Natürlich gibt es da große Unterschiede innerhalb der Rasse und du hast ja schon selbst geschrieben, dass die Züchterauswahl da eine besonders große Rolle spielt. Wobei tendenziell (!) die von dir (zurecht ) bevorzugten "nicht-ganz-so-langhaarigen" Linien oft auch vom Charakter her noch "ursprünglicher" sind, also mehr Arbeitswillen, aber auch mehr Hüte-/Jagdtrieb haben - auch wenn das oft etwas zu sehr pauschalisiert wird.

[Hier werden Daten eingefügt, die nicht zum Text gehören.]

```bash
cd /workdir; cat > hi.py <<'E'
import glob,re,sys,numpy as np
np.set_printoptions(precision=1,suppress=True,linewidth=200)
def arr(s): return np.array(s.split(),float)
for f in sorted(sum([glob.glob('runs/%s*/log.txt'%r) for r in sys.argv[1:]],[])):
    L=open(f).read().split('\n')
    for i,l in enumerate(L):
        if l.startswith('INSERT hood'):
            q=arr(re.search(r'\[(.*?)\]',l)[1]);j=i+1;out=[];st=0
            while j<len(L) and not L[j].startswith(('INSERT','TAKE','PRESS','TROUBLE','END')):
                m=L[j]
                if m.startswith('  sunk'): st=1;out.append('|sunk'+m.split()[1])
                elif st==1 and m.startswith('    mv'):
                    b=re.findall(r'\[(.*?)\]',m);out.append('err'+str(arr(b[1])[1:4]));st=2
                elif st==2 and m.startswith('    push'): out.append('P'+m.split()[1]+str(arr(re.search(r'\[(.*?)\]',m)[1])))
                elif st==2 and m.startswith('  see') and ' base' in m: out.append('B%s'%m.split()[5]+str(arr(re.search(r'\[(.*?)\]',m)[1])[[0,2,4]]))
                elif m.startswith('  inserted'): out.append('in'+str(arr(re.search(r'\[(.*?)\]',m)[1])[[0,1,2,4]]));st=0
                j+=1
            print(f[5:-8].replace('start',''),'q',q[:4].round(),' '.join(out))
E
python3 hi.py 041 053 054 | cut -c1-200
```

Punkte, die nix mit Schulhund-Eignung zu tun haben, aber bei der Entscheidung sicher trotzdem relevant sind:
- die meisten Beardies sind mit Artgenossen gut verträglich (gerade mit anderen Hütehunden), also tendenziell gute Zweithunde
- das Fell macht doch einige Arbeit - wenn man Glück hat und den richtigen Wurf wählt, gar nicht so sehr bei der Pflege selbst (wie aufwendig die ist, ist wirklich von Beardie zu Beardie extrem unterschiedlich), aber vor allem auch durch den Dreck, der mit dem Hund ins Haus kommt
- eure sonstigen Bedingungen/Anforderungen klingen sehr passend - Beardies lieben Spaziergänge (v. a. mit viel Freilauf, sie brauchen das "Rennen können"), aber es muss kein Marathon sein, Agility macht den meisten sehr viel Spaß und Dogdancing/Tricksen ist auch sehr geeignet
Sorry für den laangen Beitrag, aber ich hoffe, es waren ein paar hilfreiche Dinge dabei (noch mehr gerne auf Nachfrage)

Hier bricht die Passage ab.